Tuesday, June 16, 2009

June 19...free-form writing.

Woke up last night to the sound of two animals fighting. One was definitely a cat, but not sure what the other animal was. Either way...the cat lost. Sounded like a baby crying as it tended to its wounds.

Had a bit of trouble getting back to sleep and woke up at a very early hour. I am currently experimenting with how much coffee I can drink without getting too jittery. Cup #2 is doing a nice job right now. I started using Splenda in my coffee instead of sugar...I like 'Sugar in the Raw' the best, but I gotta watch the waste line...bikini season and all :-P

This writing is a much needed reprieve from compiling spreadsheets, making sales calls, and responding to emails...it's nice to relax for a few minutes.

Speaking of sales, I recently received a copy of some of Anthony Robbins' material from a good friend who owns his own company. He said it's been very helpful on his road to success, so I feel the strategies will assist me in my career with Lares!

I'll be spending the weekend mornings reading/listening and will keep you posted on my progress!

For now, I am on the couch...laptop living up to its namesake...watching the US Open golf tournament on TV...enjoying just being for a bit.

Wednesday, June 3, 2009

College Writing

I wrote this about three years ago as an assignment in a college writing class. Now self published via blogspot for the world to read:


Waking Before Hitting Ground

The screen is blank in front of me and I am breaking into a cold sweat. I wonder if Salvador Dali ever sat in front of a blank canvas and wondered where to begin. I have so much insight into the life of Dali, yet I am having trouble developing a concrete idea between the relationship of seeing and knowing. How did Dali know that when someone saw his paintings, they would know the meaning? Did he care? I suppose I shouldn't care so much about whether or not the reader can derive meaning from the words scribbled onto this parchment. As long as I know what it all means, then that's all that matters, right? That is art! That is exactly what Salvador Dali created when he painted "El Somni."

A midnight blue-sky fades to white on its way to the pitch black Earth below, setting the background of "El Somni." In the forefront, an intriguingly strange image steals the focus of the painting. Beneath a dissipating moon is the profiled head of a sleeping man, its shape held by eleven crutches of varying length and position. One long crutch holds the forehead in place using the earth as an anchor, as another keeps the chin and lips from dropping to the ground. If the crutches were all removed, surely the head would turn into an amorphous mass.

Black, brown, and tan in color, the top of the head is bald and resembles a sand dune. A furrowed brow gives the appearance of deep concentration while pink, chapped lips are in need of a cold drink of water. A disproportionate nose juts out over the lips, shielding them from the rays of a rising sun. Oddly, a black cloak is draped where an ear should be found and the black rear end of the massive head looks like a half-deflated balloon, draped over the U-shaped end of a crutch.

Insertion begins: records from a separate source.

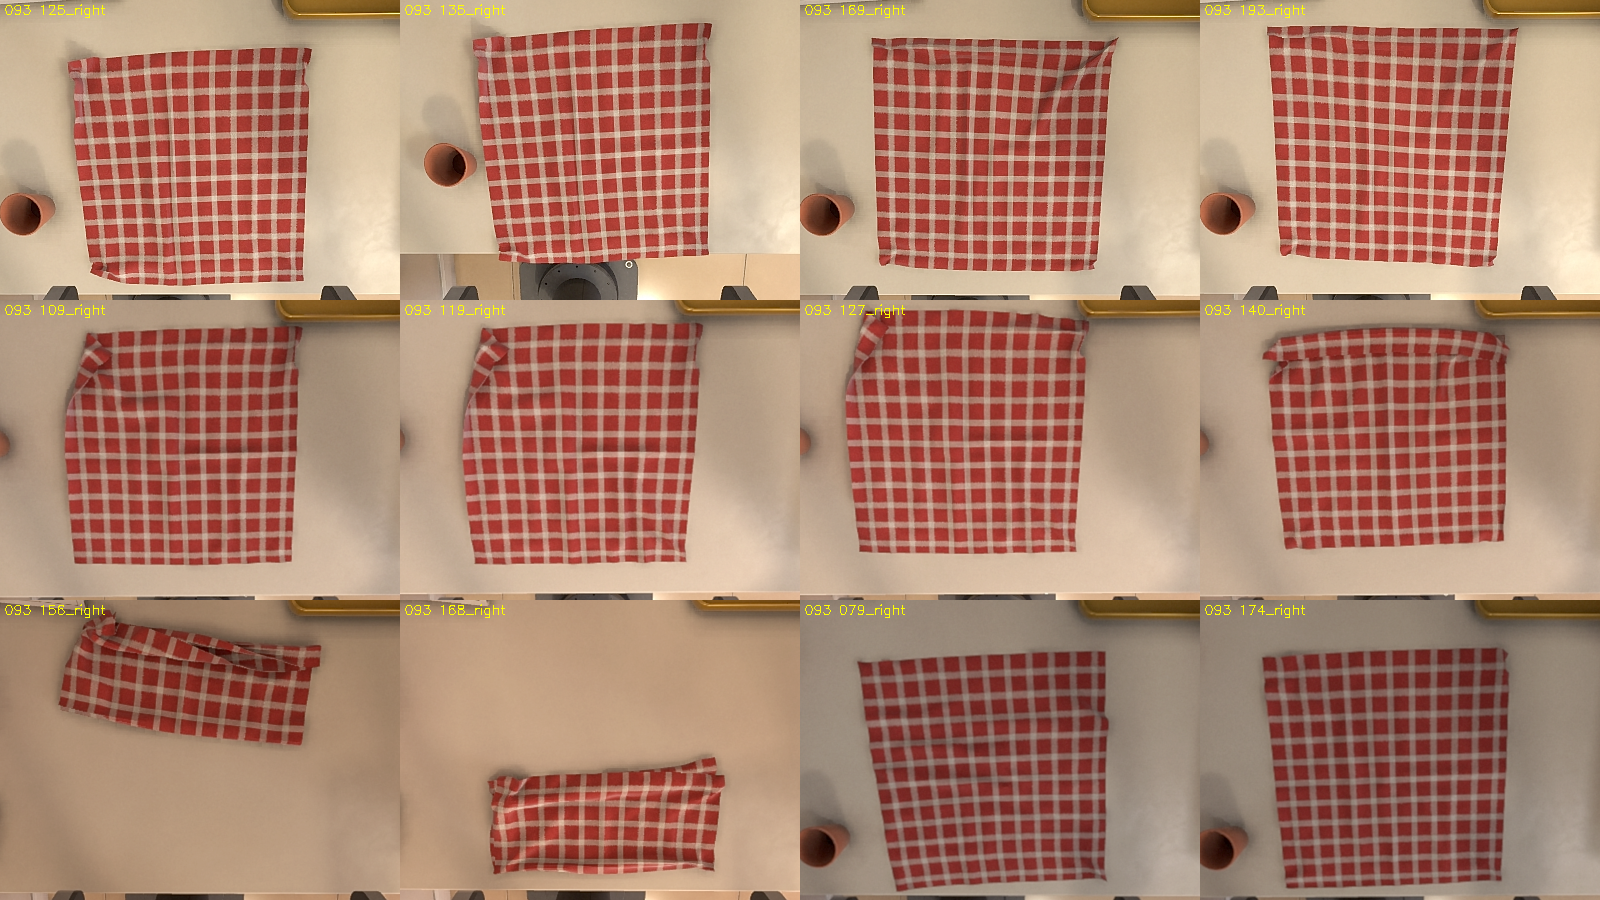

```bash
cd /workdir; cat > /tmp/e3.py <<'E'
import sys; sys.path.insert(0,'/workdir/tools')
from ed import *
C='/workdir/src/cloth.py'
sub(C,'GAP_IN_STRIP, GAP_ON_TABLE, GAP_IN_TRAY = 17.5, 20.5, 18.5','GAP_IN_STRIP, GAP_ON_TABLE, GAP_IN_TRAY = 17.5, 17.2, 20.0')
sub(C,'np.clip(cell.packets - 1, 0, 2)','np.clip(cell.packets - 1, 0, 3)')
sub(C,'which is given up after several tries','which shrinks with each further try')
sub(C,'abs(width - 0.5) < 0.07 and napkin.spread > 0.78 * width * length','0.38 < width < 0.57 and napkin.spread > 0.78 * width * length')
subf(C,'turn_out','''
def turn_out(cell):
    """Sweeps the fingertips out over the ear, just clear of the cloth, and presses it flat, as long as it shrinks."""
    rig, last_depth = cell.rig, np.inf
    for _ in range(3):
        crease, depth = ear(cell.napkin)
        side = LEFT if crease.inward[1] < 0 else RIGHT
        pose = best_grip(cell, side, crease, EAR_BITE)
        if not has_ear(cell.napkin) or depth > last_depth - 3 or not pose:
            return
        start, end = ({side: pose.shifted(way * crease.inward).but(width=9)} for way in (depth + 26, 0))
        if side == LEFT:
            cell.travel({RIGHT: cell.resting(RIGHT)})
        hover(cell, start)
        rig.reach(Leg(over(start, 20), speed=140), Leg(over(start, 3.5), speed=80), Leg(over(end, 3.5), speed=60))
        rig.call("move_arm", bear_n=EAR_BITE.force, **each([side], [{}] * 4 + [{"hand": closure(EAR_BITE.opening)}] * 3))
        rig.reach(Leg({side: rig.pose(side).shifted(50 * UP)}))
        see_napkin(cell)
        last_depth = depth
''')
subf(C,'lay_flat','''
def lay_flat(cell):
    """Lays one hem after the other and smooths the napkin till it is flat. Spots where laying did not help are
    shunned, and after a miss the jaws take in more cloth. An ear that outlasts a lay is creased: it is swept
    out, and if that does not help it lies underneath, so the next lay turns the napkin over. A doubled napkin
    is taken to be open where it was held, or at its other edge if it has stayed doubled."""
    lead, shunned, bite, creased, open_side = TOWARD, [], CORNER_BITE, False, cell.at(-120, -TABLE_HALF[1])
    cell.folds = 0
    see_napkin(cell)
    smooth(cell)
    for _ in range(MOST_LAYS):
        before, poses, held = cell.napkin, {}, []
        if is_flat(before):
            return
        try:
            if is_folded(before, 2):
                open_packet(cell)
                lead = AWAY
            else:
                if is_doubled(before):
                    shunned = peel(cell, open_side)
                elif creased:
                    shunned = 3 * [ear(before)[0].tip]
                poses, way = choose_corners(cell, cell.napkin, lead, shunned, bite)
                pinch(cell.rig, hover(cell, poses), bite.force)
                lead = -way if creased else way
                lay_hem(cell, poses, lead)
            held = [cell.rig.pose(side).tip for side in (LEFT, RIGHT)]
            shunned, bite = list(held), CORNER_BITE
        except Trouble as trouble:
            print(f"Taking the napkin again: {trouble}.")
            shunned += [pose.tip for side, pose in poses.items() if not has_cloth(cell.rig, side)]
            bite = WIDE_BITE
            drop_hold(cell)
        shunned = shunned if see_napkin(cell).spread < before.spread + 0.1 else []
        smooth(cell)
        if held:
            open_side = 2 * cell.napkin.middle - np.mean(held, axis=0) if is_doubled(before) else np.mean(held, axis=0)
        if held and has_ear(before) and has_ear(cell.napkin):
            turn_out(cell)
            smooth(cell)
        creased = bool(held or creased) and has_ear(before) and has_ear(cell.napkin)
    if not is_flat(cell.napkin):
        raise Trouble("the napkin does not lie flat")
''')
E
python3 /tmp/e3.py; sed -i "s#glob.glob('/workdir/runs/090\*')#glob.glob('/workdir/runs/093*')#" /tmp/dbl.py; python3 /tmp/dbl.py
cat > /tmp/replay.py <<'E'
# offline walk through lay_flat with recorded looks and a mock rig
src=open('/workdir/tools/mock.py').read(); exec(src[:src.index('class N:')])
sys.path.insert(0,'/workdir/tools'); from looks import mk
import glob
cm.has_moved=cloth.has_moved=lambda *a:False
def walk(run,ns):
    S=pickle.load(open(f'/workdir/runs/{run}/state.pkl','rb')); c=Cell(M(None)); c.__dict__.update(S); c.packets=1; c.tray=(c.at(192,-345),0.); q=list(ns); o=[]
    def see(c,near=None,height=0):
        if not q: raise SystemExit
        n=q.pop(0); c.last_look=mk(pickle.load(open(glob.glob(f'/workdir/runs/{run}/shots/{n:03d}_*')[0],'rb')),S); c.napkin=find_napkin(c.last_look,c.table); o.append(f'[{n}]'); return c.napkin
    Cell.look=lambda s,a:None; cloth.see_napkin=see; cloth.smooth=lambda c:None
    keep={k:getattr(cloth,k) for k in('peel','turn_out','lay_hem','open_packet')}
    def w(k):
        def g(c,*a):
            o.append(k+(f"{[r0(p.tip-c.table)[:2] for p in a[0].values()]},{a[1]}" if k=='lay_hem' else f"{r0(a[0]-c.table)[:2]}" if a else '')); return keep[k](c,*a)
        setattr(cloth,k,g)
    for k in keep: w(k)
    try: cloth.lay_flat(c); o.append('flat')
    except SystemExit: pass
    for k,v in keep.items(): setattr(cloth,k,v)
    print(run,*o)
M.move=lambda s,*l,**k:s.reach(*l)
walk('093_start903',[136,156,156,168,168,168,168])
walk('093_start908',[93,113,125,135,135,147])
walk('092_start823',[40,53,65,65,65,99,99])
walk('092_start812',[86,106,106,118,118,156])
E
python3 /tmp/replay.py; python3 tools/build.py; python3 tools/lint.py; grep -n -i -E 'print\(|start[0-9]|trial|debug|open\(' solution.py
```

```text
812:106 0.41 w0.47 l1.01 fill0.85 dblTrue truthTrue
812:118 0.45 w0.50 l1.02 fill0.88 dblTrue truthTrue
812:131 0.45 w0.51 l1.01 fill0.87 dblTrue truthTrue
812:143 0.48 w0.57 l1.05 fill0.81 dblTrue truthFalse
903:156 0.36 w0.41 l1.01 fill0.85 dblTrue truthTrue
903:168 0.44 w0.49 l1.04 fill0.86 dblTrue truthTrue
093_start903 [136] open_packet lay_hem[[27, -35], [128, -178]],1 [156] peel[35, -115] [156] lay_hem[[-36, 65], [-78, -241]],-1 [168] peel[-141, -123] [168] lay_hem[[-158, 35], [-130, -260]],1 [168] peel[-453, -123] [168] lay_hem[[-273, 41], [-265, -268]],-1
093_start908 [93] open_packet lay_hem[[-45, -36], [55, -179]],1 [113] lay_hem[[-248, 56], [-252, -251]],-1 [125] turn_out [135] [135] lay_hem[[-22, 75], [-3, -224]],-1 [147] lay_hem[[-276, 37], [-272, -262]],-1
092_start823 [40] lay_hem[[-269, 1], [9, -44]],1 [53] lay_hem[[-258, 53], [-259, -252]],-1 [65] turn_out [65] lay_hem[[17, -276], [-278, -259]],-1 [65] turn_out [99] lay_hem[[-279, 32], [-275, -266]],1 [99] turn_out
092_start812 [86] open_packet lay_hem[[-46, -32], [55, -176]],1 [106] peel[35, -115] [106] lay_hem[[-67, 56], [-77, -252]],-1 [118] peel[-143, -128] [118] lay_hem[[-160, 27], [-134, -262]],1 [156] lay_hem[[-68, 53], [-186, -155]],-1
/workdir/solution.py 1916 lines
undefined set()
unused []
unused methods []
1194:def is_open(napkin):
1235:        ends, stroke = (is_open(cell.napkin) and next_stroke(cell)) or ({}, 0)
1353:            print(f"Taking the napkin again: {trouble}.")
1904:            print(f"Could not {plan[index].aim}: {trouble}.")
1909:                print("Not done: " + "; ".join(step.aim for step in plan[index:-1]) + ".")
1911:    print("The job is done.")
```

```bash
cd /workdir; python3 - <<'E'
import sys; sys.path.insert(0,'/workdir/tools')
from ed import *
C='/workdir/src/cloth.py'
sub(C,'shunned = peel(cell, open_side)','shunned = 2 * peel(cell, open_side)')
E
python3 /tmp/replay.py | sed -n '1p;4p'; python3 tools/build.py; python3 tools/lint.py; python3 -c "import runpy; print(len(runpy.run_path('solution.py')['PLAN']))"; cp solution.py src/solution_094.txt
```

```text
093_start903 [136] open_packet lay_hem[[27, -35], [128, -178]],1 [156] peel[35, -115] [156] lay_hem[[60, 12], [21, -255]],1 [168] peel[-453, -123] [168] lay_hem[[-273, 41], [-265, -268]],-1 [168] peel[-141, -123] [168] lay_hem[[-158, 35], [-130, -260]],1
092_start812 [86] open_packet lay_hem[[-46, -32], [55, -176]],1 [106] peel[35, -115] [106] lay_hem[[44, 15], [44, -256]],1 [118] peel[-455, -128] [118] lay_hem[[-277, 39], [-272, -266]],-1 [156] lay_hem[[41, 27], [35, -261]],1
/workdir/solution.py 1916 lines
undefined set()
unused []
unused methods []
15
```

A white and brown-specked spaniel leans on a crutch to the left of the profiled cranium. The dog looks elderly, worn-out, and emaciated. Human emotions of contempt and fatigue are evident in the dog's face as it looks at the sleeping head. Without its crutch, the dog would most likely succumb to the warm, sun-lit ground below for a nap.

With a bathrobe and a headdress of some sort, a figure walks slowly away from the dog. Hands in the robe's pockets, the figure looks at the hills in the distance and takes note of his/her long shadow. Perhaps he/she is walking toward the rowboat that is in the background.

Lastly, a small town that resembles an Italian villa stands alone in the background in the right periphery of the painting. As with most villas of its size, the largest and most central building is the house of God. The church is surrounded by white steps and structures, a green hilltop, and black rocks. The brick church, which dwarfs the other buildings in the villa, is the color of brick that has endured centuries of harsh rain, blazing sun, and relentless wind.

Initially, Salvador Dali's "El Somni" feels as if one is looking into the dream of a stranger, yet the images are eerily familiar. The images portrayed seem to mix both the dream world and reality.

The head appears soft and almost as vulnerable as human beings are when asleep. After a long day facing the harshness of reality, the dream world seduces and holds the subconscious. As a crutch holds steady a person with a broken leg, the dream world gives the brain a retreat from the nuances of the physical world. Possibly representing reality, the head is shrouded in the darkness of night. Senses are deprived of any stimulus allowing the being to sleep, uninterrupted.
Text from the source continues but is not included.